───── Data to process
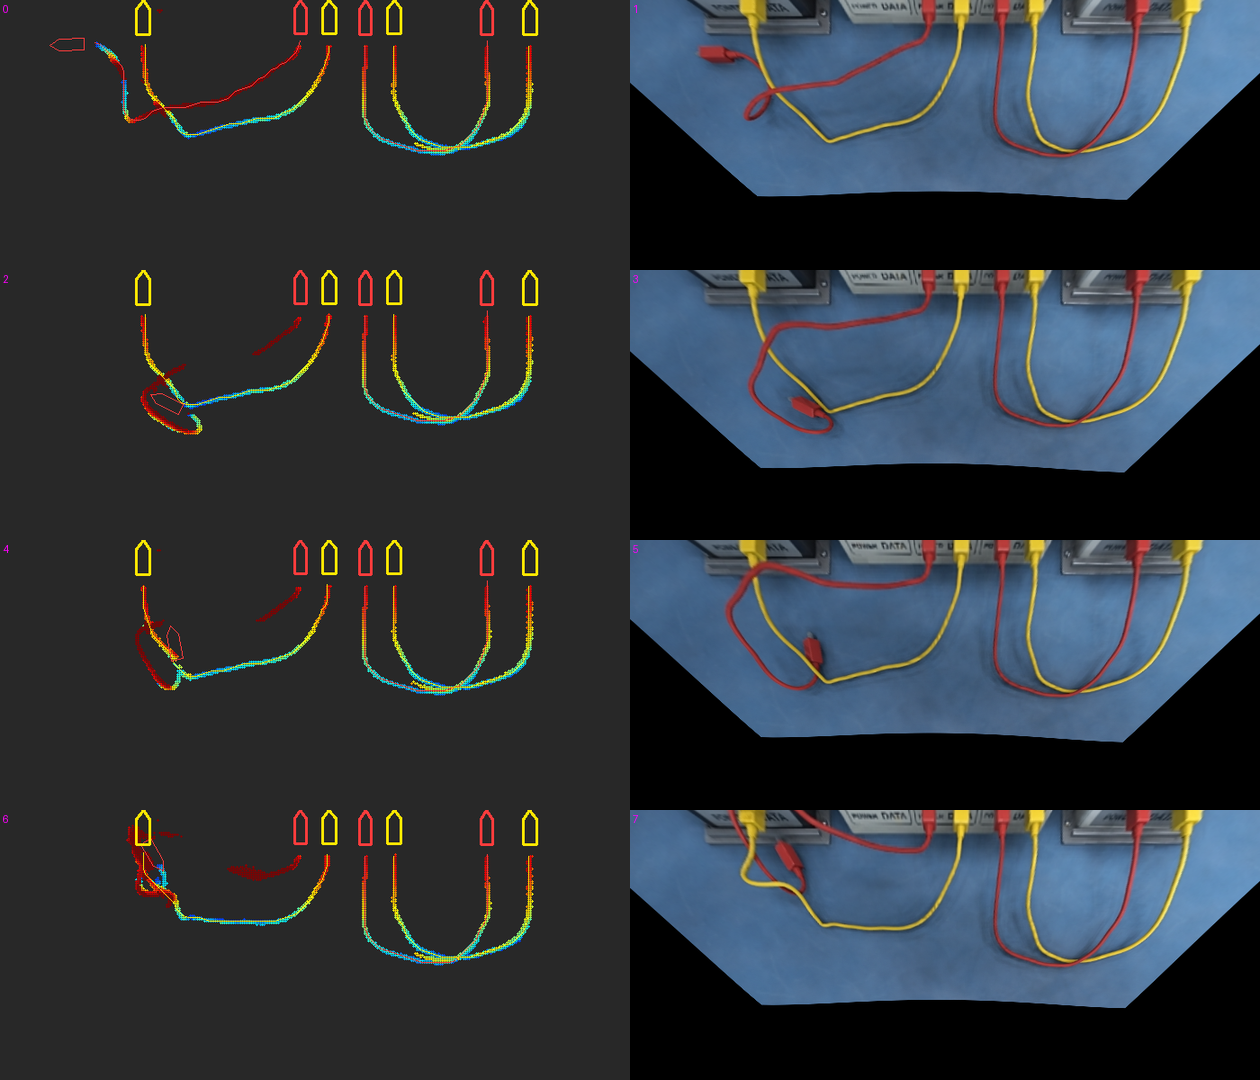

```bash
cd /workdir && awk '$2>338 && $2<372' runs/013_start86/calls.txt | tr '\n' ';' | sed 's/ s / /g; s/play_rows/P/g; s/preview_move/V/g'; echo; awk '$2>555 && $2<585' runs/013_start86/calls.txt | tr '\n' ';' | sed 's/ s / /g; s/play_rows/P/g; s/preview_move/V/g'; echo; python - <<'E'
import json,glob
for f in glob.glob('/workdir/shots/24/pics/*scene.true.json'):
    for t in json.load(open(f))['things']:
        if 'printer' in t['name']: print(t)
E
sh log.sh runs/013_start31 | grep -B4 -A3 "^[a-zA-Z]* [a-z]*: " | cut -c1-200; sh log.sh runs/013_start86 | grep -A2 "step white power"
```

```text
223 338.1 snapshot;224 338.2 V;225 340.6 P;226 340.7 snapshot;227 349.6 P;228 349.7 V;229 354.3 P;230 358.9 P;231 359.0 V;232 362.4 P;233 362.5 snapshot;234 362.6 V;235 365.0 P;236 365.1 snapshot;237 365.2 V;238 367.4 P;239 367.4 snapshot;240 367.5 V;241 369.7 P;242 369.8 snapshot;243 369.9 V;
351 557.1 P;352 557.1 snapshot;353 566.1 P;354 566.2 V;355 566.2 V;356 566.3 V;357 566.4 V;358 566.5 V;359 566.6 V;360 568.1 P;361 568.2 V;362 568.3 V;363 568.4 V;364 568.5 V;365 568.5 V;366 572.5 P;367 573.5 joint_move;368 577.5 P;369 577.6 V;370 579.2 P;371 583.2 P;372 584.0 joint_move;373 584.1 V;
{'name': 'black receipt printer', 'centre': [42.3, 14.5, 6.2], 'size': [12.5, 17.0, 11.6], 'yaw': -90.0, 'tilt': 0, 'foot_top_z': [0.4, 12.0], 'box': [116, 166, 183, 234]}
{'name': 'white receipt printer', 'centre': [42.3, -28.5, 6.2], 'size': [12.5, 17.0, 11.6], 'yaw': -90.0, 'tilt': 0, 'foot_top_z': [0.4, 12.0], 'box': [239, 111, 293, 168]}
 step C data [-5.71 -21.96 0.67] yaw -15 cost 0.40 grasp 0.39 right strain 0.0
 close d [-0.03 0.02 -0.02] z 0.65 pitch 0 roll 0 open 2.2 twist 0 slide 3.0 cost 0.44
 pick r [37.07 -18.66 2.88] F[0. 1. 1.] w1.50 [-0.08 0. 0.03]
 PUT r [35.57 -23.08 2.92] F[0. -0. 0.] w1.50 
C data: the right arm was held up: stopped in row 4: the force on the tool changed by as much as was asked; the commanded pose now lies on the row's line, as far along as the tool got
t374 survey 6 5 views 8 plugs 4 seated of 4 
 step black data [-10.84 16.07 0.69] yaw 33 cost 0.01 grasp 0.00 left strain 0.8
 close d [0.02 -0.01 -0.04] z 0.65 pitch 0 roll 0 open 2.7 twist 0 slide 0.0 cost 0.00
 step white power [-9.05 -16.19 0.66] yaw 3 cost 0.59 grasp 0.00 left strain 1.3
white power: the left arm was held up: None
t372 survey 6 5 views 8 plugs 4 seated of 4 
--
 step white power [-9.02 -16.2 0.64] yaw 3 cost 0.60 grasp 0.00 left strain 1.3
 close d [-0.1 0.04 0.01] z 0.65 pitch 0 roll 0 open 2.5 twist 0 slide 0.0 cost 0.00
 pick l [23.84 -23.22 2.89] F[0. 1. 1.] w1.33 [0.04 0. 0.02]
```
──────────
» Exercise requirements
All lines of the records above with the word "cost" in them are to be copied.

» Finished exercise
 step C data [-5.71 -21.96 0.67] yaw -15 cost 0.40 grasp 0.39 right strain 0.0
 close d [-0.03 0.02 -0.02] z 0.65 pitch 0 roll 0 open 2.2 twist 0 slide 3.0 cost 0.44
 step black data [-10.84 16.07 0.69] yaw 33 cost 0.01 grasp 0.00 left strain 0.8
 close d [0.02 -0.01 -0.04] z 0.65 pitch 0 roll 0 open 2.7 twist 0 slide 0.0 cost 0.00
 step white power [-9.05 -16.19 0.66] yaw 3 cost 0.59 grasp 0.00 left strain 1.3
 step white power [-9.02 -16.2 0.64] yaw 3 cost 0.60 grasp 0.00 left strain 1.3
 close d [-0.1 0.04 0.01] z 0.65 pitch 0 roll 0 open 2.5 twist 0 slide 0.0 cost 0.00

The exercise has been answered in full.